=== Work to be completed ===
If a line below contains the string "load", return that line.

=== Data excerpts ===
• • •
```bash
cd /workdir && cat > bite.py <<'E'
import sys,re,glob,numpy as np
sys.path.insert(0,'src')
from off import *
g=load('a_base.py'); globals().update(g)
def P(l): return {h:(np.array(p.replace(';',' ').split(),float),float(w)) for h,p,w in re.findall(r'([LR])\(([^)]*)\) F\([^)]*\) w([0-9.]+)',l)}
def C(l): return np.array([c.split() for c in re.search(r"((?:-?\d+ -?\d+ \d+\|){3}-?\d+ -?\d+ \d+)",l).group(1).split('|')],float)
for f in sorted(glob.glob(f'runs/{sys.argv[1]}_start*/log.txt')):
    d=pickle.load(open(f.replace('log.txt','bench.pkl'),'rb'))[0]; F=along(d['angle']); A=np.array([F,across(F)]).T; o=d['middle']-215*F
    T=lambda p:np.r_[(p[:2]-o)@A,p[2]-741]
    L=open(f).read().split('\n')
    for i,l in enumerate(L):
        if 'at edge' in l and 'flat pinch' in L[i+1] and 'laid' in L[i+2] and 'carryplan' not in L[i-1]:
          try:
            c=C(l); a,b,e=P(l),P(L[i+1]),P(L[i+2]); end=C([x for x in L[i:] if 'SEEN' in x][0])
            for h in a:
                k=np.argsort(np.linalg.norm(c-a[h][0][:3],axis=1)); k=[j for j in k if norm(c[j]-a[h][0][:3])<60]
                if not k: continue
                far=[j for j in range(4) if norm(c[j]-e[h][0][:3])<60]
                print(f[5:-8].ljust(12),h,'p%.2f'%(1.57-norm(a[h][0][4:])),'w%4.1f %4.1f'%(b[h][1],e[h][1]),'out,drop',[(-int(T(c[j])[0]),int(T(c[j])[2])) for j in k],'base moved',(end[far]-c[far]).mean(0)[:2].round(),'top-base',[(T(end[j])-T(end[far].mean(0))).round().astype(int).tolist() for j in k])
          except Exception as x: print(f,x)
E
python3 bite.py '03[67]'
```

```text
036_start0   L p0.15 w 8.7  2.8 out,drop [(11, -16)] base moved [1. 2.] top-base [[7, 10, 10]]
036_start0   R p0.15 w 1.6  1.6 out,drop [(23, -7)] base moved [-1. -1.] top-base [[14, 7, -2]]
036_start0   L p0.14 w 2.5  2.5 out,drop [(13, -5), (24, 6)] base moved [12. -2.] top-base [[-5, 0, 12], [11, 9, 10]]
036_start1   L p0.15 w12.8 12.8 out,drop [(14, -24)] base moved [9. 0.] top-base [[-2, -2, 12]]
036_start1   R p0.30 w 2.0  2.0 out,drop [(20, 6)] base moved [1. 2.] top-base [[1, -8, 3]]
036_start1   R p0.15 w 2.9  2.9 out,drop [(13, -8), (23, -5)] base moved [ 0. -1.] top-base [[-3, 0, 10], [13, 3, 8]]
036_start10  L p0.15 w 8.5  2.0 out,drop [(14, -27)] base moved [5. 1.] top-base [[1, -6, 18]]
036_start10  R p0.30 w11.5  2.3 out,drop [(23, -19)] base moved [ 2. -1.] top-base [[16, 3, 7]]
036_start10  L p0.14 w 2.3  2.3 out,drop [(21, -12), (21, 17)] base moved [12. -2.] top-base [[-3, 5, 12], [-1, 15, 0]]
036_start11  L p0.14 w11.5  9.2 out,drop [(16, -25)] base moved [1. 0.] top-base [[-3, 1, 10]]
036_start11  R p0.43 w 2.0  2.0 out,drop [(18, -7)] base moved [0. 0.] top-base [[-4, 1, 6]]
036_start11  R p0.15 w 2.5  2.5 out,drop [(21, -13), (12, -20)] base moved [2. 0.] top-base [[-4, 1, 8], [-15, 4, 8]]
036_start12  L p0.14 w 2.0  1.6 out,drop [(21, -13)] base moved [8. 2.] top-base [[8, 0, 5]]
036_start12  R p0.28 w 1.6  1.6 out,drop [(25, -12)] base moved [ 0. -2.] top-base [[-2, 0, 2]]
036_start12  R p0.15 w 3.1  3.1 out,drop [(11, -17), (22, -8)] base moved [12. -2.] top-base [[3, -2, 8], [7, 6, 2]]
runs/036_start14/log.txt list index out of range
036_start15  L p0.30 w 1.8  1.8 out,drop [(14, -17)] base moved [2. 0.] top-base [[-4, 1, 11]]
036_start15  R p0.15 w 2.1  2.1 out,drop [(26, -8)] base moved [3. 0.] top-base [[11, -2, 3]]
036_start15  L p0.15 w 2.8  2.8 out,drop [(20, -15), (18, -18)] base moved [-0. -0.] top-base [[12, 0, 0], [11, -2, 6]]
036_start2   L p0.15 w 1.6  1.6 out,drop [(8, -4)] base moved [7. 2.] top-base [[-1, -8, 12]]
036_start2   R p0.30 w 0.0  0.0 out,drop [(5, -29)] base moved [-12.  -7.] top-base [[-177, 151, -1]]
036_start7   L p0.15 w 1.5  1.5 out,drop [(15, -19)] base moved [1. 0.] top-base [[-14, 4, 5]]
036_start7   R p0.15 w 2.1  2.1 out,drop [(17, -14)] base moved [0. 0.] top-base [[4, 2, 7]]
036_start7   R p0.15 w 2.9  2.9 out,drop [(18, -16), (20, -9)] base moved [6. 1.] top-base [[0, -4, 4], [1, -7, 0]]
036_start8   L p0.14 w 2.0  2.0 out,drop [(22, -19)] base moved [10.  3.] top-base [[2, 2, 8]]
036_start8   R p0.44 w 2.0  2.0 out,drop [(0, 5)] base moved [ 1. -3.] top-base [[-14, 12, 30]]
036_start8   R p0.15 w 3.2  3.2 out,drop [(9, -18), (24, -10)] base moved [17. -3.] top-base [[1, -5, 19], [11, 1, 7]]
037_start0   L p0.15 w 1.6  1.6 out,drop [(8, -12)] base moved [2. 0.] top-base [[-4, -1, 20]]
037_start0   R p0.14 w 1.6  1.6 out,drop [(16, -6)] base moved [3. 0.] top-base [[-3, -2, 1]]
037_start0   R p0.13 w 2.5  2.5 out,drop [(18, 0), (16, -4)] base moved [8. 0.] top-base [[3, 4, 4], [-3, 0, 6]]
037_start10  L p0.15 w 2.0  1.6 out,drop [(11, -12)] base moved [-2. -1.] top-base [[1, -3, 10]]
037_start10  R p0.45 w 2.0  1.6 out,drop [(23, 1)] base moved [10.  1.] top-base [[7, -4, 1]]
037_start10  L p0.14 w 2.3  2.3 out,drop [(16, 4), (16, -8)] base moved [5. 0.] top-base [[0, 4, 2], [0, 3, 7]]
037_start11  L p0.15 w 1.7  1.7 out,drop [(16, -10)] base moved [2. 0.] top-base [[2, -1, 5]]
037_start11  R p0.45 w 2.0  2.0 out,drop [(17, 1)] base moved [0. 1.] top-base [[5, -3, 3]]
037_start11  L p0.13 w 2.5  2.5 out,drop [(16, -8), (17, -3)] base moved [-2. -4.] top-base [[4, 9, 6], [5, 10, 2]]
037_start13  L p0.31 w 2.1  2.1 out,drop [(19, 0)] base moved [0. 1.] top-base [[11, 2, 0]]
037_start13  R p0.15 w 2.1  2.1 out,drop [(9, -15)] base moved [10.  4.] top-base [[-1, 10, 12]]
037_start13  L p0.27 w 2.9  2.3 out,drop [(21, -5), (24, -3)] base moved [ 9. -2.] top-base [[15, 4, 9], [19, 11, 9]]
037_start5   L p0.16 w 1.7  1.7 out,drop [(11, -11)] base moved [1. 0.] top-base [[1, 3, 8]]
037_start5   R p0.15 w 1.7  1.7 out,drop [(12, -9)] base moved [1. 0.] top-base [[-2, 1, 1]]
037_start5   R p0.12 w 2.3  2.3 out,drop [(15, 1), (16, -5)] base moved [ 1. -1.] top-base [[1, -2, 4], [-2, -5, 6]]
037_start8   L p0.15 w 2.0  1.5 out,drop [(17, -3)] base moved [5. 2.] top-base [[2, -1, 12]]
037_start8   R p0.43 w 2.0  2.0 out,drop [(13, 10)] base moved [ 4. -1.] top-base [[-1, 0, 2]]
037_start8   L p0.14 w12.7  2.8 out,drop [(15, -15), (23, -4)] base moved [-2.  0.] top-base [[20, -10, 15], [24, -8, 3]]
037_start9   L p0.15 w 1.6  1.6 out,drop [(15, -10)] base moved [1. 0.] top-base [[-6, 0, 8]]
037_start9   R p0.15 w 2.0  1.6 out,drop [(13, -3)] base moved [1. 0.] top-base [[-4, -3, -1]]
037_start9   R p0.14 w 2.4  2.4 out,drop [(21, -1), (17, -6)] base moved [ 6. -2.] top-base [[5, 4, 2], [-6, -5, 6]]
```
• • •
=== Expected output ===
g=load('a_base.py'); globals().update(g)
    d=pickle.load(open(f.replace('log.txt','bench.pkl'),'rb'))[0]; F=along(d['angle']); A=np.array([F,across(F)]).T; o=d['middle']-215*F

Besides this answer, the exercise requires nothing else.